Bismillah, Assalamu'alaikum. Postingan kali ini akan memberikan referensi ayat tentang Langit dan Bumi Dahulunya MenyatuPerlu diketahui bahwa postingan ini tidak membahas mengenai tafsir ayat begitupun juga isi postingan secara keseluruhan, akan tetapi sekedar memberikan referensi ayat tentang Langit dan Bumi Dahulunya Menyatu.

Dalam pelajaran-pelajaran di sekolah, kita diajarkan beberapa teori-teori kejadian alam semesta. Ada teori big-bang, teori awan panas, teori bintang kembar, dan lain-lain. Teori-teori tersebut hanyalah rangkaian-rangkaian pernyataan yang berisi fakta-fakta yang dihubungkan sebagai premis-premis untuk menarik suatu kesimpulan, kesimpulan ini hanya akan disebut hipotesis apabila belum terbukti secara ilmiah. Jika hipotesis itu telah terbukti secara ilmiah maka akan menjadi teori ilmiah. Teori ilmiah ini akan tetap dianggap benar apabila belum terbukti kesalahannya secara ilmiah pula. Jadi, kebenaran teori ilmiah adalah tidak mutlak, akan diganti oleh teori yang lebih mendekati kebenaran mutlak. Apabila teori tidak sesuai dengan fakta maka jelas teori itu akan ditolak, sehingga teori ilmiah yang mampu bertahan apabila ia mampu bertahan menjawab berbagai fakta yang akan membuat dirinya gugur.

Misalnya teori Darwin yang mengemukakan bahwa manusia berasal dari kera. Darwin mengemukakan hal itu setelah mengamati makhluk hidup mengalami yang namanya perubahan akibat adanya seleksi alam dan penurunan sifat. Benar bahwa populasi rusa akan meninggalkan rusa yang larinya lambat karena dimangsa oleh singa dimana akan tercipta populasi rusa yang kuat larinya. Akan tetapi, tidak ada perubahan yang terjadi pada rusa, rusa tetaplah rusa dan tidak akan menjadi spesies baru akibat adanya seleksi alam. Teori ini kemudian gugur karena tidak ada kejadian satu pun di alam ini dengan berbagai eksperimen yang mereka lakukan yang dapat menghasilkan spesies baru akibat seleksi alam. Sebagian orang pendukung teori ini kemudian membangun teori pembaharu teori darwin bahwa selain seleksi alam, juga didukung dengan adanya mutasi genetik. Gerakan pembaharu ini diberi nama Neo-Darwinisme. Akan tetapi, teori ini pun telah gugur karena tidak sesuai dengan fakta yang ada bahwa tidak ada satu pun mutasi genetik itu yang menguntungkan atau dengan kata lain membuat organisme tersebut cacat fisik atau mati.

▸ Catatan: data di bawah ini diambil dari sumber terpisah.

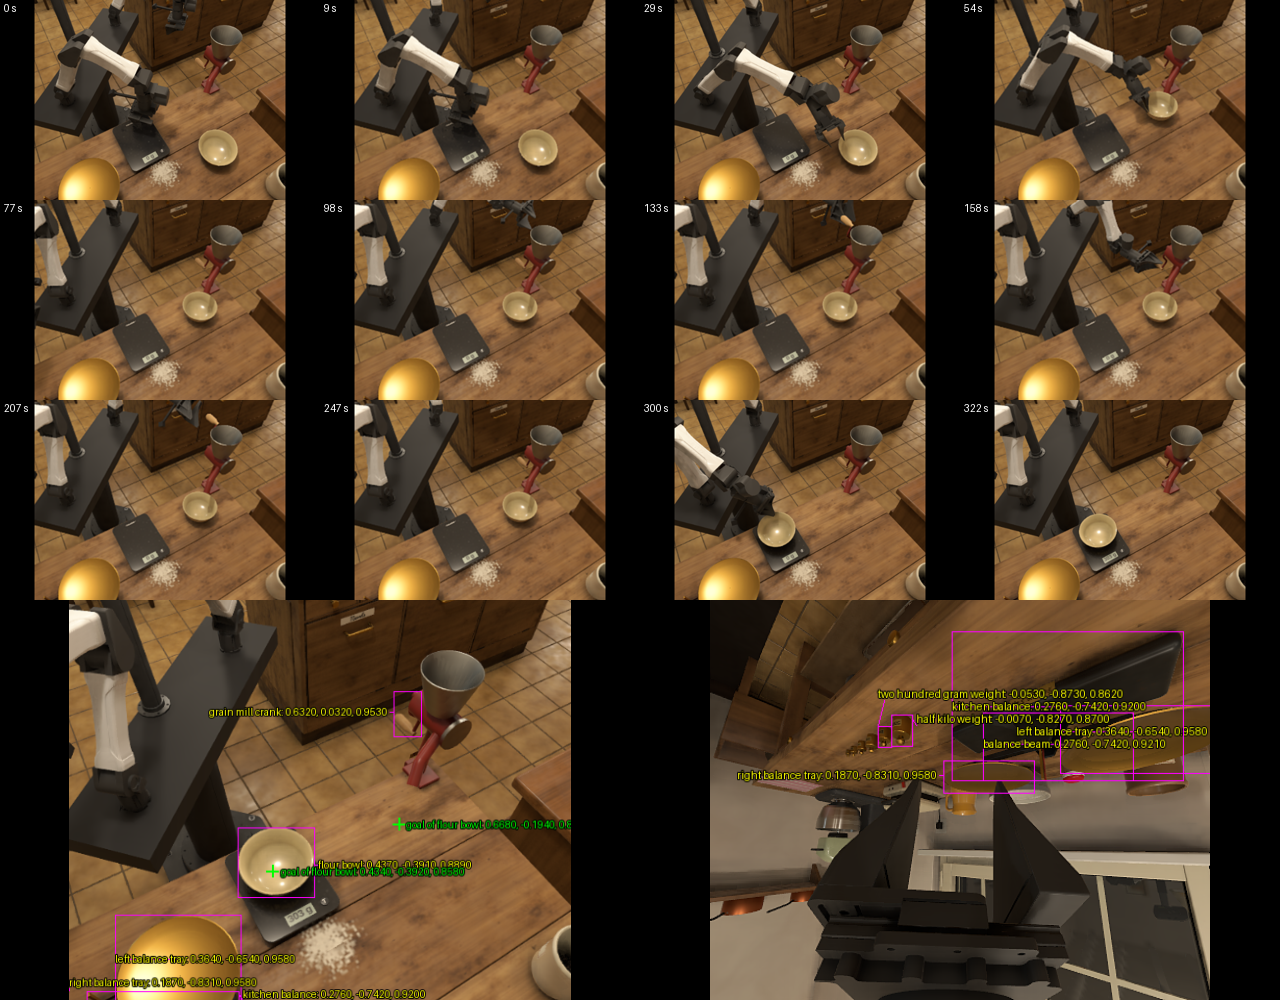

Dari beberapa teori kejadian alam semesta, teori yang dianggap mendekati kebenaran adalah teori big-bang. Teori ini menyatakan bahwa pada mulanya hanya ada 1 titik tunggal (nebula utama), titik itu meledak kemudian membentuk alam semesta tempat kita berada dalam waktu dan proses yang panjang. Tentang diawali oleh titik tunggal, hal ini didukung oleh fakta bahwa alam semesta berkembang seiring berjalannya waktu yang diamati oleh Huble menggunakan teleskop raksasa. Dia mengamati bintang-bintang menjauhi satu sama lain seiring berjalannya waktu, hal ini terjadi karena alam semesta mengembang. Alam semesta yang mengembang, kalau kita memutar waktu berlawanan arah jarum jam hingga pada awal kejadian alam semesta, maka yang terjadi adalah alam semesta ini berasal dari titik tunggal tadi. 

Mengenai ayat Langit dan Bumi Dahulunya Menyatu adalah sebagai berikut.
"Dan apakah orang-orang kafir tidak mengetahui bahwa langit dan bumi keduanya dahulu menyatu, kemudian Kami pisahkan antara keduanya; dan Kami jadikan segala sesuatu yang hidup dari air; maka mengapa mereka tidak beriman?" (Q.S. Al-Anbiyah ayat 30)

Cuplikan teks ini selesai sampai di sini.